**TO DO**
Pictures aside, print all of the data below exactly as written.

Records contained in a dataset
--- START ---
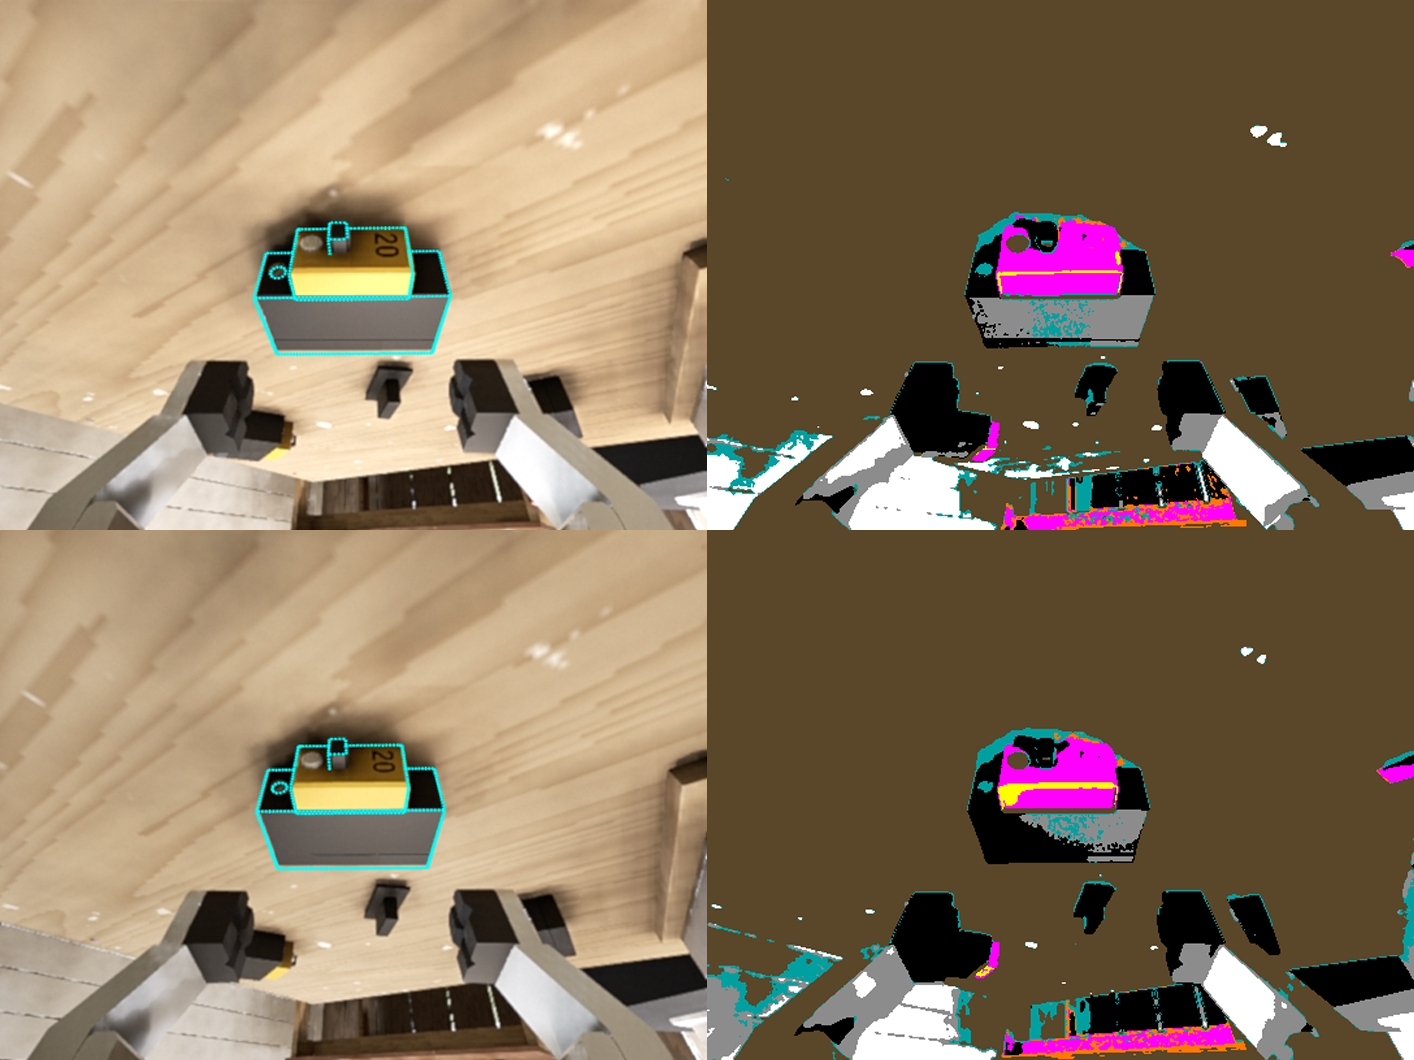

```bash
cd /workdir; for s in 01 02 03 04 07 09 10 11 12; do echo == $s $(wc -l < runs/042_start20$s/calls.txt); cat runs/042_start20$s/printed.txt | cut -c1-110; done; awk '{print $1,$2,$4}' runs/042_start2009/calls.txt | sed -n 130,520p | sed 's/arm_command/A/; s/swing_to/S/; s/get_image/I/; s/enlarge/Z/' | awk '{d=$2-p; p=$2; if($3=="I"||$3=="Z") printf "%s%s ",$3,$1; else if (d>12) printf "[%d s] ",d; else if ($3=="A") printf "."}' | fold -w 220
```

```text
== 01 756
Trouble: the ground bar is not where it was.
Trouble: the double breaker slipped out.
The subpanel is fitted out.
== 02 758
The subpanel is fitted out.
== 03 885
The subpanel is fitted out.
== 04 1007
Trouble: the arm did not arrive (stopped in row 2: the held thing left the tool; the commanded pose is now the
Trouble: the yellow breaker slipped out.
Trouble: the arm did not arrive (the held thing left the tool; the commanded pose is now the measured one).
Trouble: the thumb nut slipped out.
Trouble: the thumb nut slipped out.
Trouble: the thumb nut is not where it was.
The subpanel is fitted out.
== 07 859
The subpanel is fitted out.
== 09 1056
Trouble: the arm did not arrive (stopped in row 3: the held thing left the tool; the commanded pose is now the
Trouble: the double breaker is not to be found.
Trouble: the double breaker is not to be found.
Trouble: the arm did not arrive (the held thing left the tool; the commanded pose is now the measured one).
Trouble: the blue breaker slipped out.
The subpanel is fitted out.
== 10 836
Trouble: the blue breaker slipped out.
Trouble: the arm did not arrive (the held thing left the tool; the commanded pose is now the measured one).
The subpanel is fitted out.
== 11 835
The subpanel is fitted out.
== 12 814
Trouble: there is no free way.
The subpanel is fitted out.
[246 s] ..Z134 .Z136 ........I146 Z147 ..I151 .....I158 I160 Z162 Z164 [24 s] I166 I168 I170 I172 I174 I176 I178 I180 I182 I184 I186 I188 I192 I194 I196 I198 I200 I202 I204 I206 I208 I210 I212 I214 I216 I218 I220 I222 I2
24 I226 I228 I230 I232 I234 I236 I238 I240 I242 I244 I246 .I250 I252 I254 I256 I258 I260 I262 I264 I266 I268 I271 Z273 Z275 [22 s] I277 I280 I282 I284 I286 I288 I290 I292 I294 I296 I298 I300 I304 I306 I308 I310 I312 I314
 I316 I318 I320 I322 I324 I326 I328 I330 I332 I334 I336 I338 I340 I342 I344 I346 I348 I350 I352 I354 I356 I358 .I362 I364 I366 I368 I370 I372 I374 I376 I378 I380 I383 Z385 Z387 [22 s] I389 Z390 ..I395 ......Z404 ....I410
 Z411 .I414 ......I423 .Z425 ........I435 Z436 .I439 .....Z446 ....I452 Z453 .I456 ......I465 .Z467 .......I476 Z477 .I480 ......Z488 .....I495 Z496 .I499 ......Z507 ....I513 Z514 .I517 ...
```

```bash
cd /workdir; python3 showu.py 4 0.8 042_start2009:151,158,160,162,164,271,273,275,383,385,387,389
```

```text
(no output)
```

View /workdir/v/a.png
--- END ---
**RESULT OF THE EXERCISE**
```bash
cd /workdir; for s in 01 02 03 04 07 09 10 11 12; do echo == $s $(wc -l < runs/042_start20$s/calls.txt); cat runs/042_start20$s/printed.txt | cut -c1-110; done; awk '{print $1,$2,$4}' runs/042_start2009/calls.txt | sed -n 130,520p | sed 's/arm_command/A/; s/swing_to/S/; s/get_image/I/; s/enlarge/Z/' | awk '{d=$2-p; p=$2; if($3=="I"||$3=="Z") printf "%s%s ",$3,$1; else if (d>12) printf "[%d s] ",d; else if ($3=="A") printf "."}' | fold -w 220
```

```text
== 01 756
Trouble: the ground bar is not where it was.
Trouble: the double breaker slipped out.
The subpanel is fitted out.
== 02 758
The subpanel is fitted out.
== 03 885
The subpanel is fitted out.
== 04 1007
Trouble: the arm did not arrive (stopped in row 2: the held thing left the tool; the commanded pose is now the
Trouble: the yellow breaker slipped out.
Trouble: the arm did not arrive (the held thing left the tool; the commanded pose is now the measured one).
Trouble: the thumb nut slipped out.
Trouble: the thumb nut slipped out.
Trouble: the thumb nut is not where it was.
The subpanel is fitted out.
== 07 859
The subpanel is fitted out.
== 09 1056
Trouble: the arm did not arrive (stopped in row 3: the held thing left the tool; the commanded pose is now the
Trouble: the double breaker is not to be found.
Trouble: the double breaker is not to be found.
Trouble: the arm did not arrive (the held thing left the tool; the commanded pose is now the measured one).
Trouble: the blue breaker slipped out.
The subpanel is fitted out.
== 10 836
Trouble: the blue breaker slipped out.
Trouble: the arm did not arrive (the held thing left the tool; the commanded pose is now the measured one).
The subpanel is fitted out.
== 11 835
The subpanel is fitted out.
== 12 814
Trouble: there is no free way.
The subpanel is fitted out.
[246 s] ..Z134 .Z136 ........I146 Z147 ..I151 .....I158 I160 Z162 Z164 [24 s] I166 I168 I170 I172 I174 I176 I178 I180 I182 I184 I186 I188 I192 I194 I196 I198 I200 I202 I204 I206 I208 I210 I212 I214 I216 I218 I220 I222 I2
24 I226 I228 I230 I232 I234 I236 I238 I240 I242 I244 I246 .I250 I252 I254 I256 I258 I260 I262 I264 I266 I268 I271 Z273 Z275 [22 s] I277 I280 I282 I284 I286 I288 I290 I292 I294 I296 I298 I300 I304 I306 I308 I310 I312 I314
 I316 I318 I320 I322 I324 I326 I328 I330 I332 I334 I336 I338 I340 I342 I344 I346 I348 I350 I352 I354 I356 I358 .I362 I364 I366 I368 I370 I372 I374 I376 I378 I380 I383 Z385 Z387 [22 s] I389 Z390 ..I395 ......Z404 ....I410
 Z411 .I414 ......I423 .Z425 ........I435 Z436 .I439 .....Z446 ....I452 Z453 .I456 ......I465 .Z467 .......I476 Z477 .I480 ......Z488 .....I495 Z496 .I499 ......Z507 ....I513 Z514 .I517 ...
```

```bash
cd /workdir; python3 showu.py 4 0.8 042_start2009:151,158,160,162,164,271,273,275,383,385,387,389
```

```text
(no output)
```

View /workdir/v/a.png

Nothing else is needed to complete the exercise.